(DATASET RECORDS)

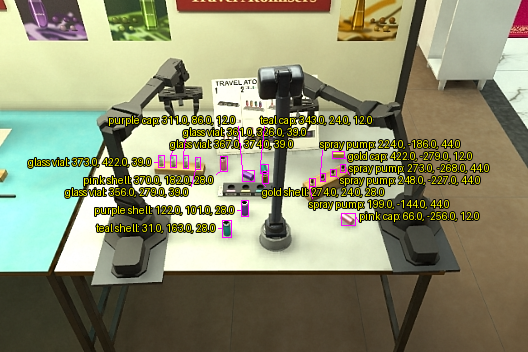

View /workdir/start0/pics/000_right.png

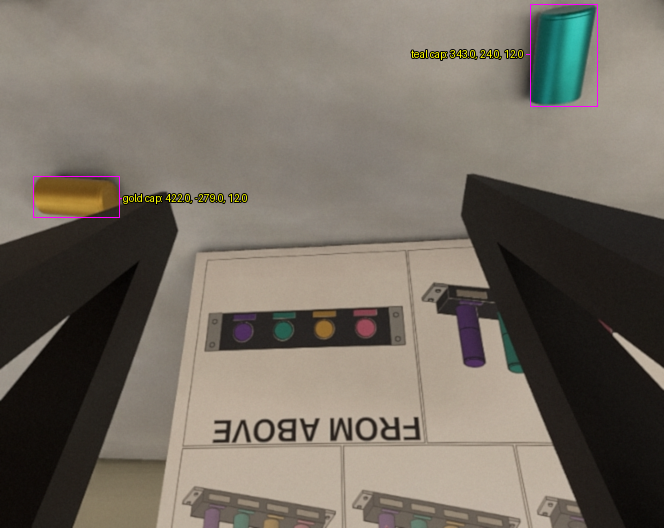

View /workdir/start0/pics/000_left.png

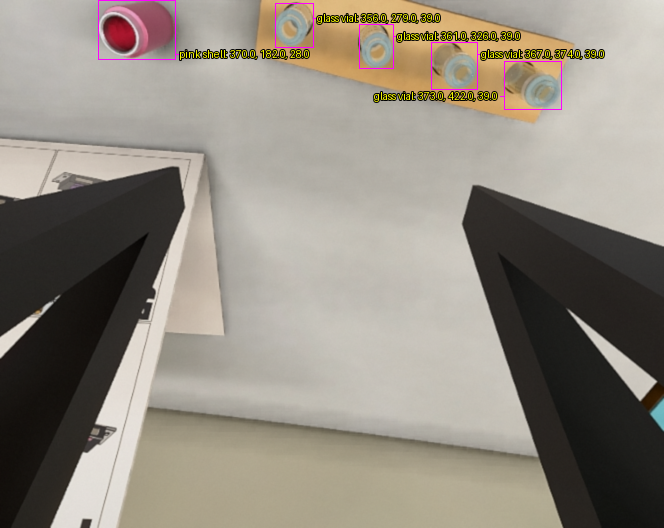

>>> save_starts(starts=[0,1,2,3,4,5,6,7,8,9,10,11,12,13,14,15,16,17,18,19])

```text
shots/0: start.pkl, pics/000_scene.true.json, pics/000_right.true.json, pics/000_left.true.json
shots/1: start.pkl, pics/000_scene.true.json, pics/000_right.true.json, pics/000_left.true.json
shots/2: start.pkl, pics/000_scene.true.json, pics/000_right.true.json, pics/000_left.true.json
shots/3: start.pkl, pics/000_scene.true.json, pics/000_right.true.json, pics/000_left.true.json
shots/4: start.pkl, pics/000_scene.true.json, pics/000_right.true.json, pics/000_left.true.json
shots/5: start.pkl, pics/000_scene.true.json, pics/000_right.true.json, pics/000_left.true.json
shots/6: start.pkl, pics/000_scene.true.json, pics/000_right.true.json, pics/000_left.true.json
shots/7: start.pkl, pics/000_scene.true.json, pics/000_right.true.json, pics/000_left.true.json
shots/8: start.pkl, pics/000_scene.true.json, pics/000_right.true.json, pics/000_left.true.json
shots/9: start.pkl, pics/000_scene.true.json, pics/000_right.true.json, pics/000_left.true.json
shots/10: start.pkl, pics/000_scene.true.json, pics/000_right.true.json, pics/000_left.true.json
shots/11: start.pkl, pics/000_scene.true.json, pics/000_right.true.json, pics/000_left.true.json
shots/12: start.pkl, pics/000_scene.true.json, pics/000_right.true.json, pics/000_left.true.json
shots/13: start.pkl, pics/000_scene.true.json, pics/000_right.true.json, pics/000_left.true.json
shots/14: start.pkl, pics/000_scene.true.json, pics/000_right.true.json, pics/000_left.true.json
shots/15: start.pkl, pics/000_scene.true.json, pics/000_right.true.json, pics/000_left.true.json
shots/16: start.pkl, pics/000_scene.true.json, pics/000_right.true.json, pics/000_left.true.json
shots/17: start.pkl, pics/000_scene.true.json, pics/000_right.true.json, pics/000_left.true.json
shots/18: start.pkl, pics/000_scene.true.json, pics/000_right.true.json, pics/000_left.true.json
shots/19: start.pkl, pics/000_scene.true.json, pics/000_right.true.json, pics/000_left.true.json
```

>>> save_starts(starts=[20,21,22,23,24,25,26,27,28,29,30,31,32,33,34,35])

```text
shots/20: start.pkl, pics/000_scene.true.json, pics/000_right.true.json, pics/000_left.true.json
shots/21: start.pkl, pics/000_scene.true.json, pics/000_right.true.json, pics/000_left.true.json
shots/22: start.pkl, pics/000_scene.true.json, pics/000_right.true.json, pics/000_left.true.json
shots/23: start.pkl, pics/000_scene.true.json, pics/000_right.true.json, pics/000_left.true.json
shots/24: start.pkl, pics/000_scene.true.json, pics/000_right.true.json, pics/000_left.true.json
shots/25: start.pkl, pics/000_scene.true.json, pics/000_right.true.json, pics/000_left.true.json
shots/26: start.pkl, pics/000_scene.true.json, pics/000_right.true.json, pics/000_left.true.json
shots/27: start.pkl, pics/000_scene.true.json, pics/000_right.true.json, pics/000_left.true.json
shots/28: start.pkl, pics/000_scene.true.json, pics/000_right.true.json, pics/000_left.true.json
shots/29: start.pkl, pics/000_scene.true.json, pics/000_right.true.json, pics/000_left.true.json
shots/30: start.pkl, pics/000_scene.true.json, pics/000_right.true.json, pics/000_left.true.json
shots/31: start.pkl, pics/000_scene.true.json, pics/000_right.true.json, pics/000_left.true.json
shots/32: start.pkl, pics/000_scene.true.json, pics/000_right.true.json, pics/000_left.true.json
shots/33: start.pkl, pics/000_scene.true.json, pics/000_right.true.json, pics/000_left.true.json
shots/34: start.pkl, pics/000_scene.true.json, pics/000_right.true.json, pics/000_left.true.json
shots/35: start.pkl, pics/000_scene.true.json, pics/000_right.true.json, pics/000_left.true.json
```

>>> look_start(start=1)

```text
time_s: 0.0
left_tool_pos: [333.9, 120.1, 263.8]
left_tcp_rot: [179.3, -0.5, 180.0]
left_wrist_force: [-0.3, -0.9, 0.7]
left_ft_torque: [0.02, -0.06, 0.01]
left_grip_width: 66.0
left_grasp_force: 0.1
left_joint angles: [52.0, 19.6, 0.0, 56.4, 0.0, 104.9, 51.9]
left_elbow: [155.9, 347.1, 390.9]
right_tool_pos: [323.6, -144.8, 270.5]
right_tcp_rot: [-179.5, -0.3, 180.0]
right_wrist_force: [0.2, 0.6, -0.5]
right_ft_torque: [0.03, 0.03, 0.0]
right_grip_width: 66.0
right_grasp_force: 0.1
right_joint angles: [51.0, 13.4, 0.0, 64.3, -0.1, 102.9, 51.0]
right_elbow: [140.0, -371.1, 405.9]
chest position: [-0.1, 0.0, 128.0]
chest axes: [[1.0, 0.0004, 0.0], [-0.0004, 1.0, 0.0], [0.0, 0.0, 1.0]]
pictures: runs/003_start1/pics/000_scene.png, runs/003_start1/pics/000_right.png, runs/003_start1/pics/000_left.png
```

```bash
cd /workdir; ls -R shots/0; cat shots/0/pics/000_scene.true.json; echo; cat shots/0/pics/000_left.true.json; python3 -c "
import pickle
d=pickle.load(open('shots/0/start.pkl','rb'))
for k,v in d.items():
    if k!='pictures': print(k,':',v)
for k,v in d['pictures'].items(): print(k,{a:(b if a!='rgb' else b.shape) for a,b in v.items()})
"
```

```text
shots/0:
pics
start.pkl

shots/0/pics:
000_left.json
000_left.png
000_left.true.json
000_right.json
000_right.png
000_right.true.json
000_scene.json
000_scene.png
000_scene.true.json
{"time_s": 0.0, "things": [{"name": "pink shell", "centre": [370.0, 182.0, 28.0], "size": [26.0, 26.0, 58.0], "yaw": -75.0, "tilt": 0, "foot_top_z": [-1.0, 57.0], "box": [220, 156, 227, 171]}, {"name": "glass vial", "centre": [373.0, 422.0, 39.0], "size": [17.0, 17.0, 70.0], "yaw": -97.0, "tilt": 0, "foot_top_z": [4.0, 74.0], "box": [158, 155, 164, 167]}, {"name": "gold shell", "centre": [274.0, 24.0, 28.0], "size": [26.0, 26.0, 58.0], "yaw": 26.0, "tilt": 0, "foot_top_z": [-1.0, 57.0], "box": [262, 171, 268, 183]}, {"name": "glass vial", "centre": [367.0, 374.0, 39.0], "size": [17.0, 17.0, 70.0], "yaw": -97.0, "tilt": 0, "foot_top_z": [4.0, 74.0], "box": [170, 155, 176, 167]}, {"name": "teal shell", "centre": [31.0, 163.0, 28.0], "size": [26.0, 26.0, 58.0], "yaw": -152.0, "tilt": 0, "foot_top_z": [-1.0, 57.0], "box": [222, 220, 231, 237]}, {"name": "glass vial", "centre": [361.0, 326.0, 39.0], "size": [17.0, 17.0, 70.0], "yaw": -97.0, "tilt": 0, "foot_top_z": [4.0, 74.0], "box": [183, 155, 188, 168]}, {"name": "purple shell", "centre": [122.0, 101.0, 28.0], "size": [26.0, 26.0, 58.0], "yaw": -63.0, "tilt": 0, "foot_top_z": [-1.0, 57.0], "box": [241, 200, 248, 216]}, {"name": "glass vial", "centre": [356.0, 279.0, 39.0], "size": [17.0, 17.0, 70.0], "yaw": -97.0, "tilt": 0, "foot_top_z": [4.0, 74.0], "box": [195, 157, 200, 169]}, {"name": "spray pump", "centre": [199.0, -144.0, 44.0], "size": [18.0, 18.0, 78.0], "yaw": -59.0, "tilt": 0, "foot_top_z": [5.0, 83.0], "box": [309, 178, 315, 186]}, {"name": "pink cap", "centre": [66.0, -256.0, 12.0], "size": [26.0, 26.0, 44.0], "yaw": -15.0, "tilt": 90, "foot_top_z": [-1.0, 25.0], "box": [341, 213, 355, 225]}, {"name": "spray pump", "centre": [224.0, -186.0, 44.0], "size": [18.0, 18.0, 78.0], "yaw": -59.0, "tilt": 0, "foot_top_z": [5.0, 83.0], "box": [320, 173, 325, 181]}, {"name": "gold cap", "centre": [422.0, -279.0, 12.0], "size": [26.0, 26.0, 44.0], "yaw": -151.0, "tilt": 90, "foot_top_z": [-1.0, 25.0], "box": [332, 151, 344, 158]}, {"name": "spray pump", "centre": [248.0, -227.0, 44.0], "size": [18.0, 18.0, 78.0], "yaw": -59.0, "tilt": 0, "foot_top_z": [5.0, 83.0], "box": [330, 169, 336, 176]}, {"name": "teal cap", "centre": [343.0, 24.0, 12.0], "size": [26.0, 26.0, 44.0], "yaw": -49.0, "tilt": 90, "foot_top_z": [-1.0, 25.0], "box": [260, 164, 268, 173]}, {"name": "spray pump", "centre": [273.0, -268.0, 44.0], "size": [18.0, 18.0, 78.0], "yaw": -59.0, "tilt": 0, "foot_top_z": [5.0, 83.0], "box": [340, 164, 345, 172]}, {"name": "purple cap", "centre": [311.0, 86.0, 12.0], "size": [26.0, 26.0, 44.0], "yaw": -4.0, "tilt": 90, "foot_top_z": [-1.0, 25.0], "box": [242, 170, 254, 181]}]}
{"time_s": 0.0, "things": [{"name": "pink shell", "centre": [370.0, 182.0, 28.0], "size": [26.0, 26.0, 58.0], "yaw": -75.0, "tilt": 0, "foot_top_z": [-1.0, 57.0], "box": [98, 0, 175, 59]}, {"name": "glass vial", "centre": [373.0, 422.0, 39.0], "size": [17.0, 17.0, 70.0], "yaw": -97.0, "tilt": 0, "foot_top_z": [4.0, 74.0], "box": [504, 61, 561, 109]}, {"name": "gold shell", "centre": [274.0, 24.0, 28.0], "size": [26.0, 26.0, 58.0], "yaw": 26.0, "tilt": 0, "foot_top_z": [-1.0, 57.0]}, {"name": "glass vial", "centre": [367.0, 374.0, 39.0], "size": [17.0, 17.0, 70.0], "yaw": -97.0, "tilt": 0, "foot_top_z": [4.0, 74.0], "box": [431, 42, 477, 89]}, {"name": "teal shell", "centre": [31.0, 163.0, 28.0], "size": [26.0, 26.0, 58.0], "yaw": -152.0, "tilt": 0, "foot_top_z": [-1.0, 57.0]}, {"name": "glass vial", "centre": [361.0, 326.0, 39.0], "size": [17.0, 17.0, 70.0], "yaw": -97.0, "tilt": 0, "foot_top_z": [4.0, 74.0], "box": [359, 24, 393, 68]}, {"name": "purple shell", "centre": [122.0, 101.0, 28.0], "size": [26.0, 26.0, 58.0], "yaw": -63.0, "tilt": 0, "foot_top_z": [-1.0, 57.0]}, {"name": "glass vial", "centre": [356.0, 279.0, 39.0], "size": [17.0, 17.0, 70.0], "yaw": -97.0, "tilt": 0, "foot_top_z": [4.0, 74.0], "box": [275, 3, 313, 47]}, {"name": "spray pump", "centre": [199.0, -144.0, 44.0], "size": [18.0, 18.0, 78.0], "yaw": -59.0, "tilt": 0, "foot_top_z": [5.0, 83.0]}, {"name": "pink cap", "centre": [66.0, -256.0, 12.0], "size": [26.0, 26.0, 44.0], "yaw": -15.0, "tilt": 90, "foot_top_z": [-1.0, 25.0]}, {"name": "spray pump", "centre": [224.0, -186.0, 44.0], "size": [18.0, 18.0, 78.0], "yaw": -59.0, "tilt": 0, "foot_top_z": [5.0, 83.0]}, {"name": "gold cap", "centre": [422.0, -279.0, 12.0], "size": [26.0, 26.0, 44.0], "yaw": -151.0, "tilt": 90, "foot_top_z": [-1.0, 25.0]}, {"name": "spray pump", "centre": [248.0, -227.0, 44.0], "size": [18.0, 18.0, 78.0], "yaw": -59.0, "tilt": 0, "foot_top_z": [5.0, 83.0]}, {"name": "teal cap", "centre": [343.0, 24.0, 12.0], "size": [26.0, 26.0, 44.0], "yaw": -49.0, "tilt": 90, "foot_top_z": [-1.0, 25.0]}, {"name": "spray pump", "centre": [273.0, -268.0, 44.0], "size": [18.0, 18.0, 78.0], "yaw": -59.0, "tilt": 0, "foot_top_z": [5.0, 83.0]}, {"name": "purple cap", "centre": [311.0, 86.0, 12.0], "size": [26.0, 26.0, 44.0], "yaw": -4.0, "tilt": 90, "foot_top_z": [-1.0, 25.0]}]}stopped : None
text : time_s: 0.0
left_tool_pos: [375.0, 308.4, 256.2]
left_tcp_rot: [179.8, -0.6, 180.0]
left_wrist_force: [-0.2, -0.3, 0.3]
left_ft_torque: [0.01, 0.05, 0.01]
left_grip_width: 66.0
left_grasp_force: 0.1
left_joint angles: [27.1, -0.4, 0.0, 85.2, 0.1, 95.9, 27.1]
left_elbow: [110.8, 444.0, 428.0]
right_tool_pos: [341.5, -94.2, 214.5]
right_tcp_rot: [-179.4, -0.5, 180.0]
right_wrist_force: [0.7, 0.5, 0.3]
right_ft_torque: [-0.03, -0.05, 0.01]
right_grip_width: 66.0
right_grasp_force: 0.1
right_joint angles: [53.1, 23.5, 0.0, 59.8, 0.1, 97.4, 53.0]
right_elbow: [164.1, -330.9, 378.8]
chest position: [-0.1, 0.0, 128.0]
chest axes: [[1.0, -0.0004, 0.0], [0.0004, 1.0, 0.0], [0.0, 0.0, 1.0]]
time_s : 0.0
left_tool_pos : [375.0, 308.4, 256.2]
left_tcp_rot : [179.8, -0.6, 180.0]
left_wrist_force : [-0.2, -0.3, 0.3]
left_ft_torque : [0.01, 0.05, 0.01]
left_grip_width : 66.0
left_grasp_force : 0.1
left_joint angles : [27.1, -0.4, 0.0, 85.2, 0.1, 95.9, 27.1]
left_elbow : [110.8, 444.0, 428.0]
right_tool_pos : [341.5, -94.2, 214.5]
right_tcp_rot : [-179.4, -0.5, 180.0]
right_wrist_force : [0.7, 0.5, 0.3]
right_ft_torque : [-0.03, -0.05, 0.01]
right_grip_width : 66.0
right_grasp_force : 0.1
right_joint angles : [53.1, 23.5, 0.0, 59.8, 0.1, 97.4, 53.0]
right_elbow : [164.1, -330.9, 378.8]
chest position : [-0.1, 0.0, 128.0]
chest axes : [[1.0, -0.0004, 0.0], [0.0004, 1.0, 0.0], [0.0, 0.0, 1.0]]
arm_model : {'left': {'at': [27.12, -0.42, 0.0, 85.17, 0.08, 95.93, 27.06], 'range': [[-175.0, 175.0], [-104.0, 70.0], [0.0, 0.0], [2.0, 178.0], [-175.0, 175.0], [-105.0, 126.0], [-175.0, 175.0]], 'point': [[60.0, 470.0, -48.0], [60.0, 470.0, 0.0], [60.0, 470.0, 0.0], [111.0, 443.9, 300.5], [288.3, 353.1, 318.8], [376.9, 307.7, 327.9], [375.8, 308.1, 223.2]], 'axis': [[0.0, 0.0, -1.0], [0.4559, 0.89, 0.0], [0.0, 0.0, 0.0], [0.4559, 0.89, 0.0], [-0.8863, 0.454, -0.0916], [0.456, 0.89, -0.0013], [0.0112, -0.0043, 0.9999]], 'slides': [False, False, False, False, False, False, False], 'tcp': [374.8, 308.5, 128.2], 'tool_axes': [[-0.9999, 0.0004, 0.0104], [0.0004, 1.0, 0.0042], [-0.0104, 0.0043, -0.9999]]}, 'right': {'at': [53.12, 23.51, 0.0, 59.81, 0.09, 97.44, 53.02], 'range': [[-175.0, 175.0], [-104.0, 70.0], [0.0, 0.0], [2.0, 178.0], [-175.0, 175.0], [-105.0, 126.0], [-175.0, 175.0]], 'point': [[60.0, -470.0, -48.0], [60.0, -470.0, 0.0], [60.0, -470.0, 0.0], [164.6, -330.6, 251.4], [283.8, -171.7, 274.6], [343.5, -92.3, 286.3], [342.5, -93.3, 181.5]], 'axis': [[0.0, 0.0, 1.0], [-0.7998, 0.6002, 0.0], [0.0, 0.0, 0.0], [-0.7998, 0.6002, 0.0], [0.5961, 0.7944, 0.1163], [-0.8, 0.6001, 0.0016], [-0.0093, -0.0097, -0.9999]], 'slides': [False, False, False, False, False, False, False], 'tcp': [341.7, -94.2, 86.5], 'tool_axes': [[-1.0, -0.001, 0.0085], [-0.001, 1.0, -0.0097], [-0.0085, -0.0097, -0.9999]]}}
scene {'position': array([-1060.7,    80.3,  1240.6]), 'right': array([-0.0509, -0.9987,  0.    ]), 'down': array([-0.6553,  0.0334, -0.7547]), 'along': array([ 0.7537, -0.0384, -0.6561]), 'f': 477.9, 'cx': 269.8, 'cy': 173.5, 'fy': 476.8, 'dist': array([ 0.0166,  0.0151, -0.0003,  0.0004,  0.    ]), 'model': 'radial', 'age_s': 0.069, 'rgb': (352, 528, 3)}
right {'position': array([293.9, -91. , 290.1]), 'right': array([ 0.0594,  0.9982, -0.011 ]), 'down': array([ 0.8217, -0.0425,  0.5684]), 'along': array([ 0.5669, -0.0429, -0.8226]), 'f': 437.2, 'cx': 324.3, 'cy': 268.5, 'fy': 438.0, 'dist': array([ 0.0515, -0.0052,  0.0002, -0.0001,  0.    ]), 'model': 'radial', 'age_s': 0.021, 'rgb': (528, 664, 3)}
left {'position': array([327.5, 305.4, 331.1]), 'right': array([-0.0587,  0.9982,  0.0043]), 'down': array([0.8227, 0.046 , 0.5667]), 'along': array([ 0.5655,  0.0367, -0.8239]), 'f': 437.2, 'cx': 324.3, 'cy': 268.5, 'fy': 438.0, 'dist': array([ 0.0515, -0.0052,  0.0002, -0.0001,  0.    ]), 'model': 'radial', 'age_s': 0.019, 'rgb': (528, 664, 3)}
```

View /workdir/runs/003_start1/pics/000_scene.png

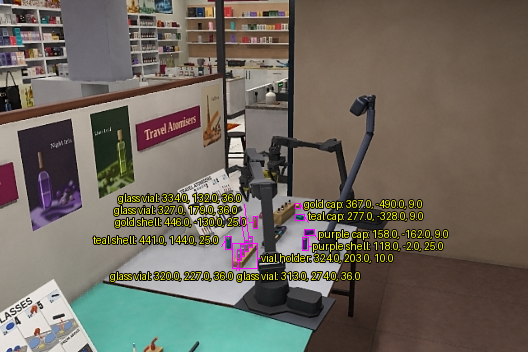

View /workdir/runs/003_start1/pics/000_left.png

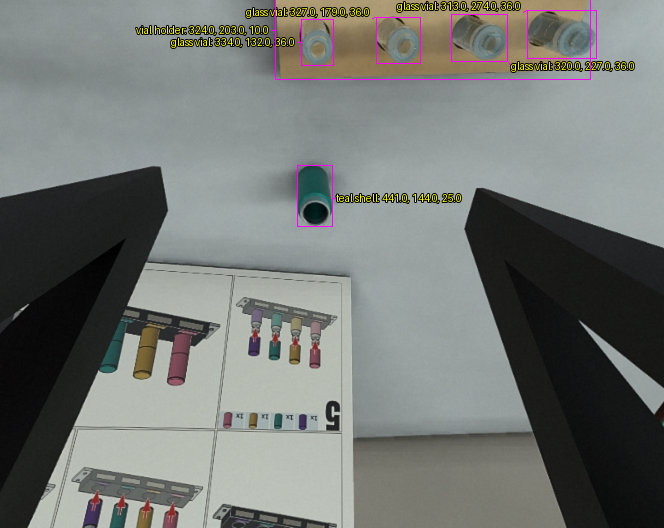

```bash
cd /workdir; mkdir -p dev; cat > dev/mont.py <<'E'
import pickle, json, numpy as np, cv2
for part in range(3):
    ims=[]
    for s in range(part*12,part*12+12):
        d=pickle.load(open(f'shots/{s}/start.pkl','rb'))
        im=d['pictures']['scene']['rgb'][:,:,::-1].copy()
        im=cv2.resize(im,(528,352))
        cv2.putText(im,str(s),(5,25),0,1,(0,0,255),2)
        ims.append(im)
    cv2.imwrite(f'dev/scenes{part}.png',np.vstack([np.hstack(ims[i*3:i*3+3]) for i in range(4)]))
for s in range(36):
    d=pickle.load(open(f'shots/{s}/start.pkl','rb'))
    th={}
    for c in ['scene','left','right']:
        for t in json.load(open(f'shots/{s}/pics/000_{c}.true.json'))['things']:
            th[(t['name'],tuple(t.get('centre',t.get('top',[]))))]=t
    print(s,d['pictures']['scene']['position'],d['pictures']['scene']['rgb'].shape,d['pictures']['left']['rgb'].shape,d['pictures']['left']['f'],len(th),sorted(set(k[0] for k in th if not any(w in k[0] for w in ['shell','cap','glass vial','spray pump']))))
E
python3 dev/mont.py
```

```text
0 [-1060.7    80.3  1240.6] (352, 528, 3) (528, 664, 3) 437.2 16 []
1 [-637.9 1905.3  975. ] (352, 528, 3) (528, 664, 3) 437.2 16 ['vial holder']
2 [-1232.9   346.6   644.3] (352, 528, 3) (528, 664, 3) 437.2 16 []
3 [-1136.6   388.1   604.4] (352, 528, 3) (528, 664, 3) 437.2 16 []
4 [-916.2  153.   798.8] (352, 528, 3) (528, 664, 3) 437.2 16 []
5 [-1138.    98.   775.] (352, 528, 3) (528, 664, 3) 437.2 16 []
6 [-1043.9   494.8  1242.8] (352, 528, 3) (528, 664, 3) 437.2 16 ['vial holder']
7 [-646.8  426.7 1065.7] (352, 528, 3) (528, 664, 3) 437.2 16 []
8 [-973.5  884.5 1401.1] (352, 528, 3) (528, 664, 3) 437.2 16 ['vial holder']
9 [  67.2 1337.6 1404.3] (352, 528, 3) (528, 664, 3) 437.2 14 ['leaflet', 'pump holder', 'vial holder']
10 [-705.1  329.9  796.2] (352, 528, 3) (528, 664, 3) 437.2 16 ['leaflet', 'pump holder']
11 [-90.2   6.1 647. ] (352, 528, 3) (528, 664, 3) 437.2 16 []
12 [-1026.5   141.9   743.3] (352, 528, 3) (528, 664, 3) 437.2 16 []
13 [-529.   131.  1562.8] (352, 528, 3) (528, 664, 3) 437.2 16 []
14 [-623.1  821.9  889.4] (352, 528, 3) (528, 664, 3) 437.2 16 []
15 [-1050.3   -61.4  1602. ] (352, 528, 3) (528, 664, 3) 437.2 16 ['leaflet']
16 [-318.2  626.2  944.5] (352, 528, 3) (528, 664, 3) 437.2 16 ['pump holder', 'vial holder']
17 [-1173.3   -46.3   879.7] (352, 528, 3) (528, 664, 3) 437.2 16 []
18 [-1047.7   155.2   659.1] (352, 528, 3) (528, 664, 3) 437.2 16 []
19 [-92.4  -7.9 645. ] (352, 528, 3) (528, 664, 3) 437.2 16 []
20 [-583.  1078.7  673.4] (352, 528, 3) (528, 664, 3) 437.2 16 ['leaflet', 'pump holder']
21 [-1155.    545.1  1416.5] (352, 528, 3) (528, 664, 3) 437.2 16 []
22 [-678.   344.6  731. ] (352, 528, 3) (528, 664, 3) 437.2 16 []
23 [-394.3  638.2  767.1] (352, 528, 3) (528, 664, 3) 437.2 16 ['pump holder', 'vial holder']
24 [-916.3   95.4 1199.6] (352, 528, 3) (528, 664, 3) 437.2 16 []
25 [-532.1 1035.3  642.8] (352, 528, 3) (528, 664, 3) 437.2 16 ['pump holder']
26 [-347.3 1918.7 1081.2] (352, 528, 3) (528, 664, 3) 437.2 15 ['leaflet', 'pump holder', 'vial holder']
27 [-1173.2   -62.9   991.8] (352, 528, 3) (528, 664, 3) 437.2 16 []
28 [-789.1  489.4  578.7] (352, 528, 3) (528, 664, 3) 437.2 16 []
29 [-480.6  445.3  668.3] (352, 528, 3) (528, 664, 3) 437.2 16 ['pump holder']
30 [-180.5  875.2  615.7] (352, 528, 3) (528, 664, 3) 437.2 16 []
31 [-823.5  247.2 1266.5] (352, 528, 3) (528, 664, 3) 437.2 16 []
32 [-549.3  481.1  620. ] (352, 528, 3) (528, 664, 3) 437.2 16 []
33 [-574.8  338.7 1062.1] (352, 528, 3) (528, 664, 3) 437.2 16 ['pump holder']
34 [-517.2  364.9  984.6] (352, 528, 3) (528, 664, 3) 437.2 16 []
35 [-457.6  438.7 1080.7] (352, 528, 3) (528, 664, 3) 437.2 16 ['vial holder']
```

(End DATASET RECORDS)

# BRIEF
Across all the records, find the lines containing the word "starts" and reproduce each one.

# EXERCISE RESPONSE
>>> save_starts(starts=[0,1,2,3,4,5,6,7,8,9,10,11,12,13,14,15,16,17,18,19])
>>> save_starts(starts=[20,21,22,23,24,25,26,27,28,29,30,31,32,33,34,35])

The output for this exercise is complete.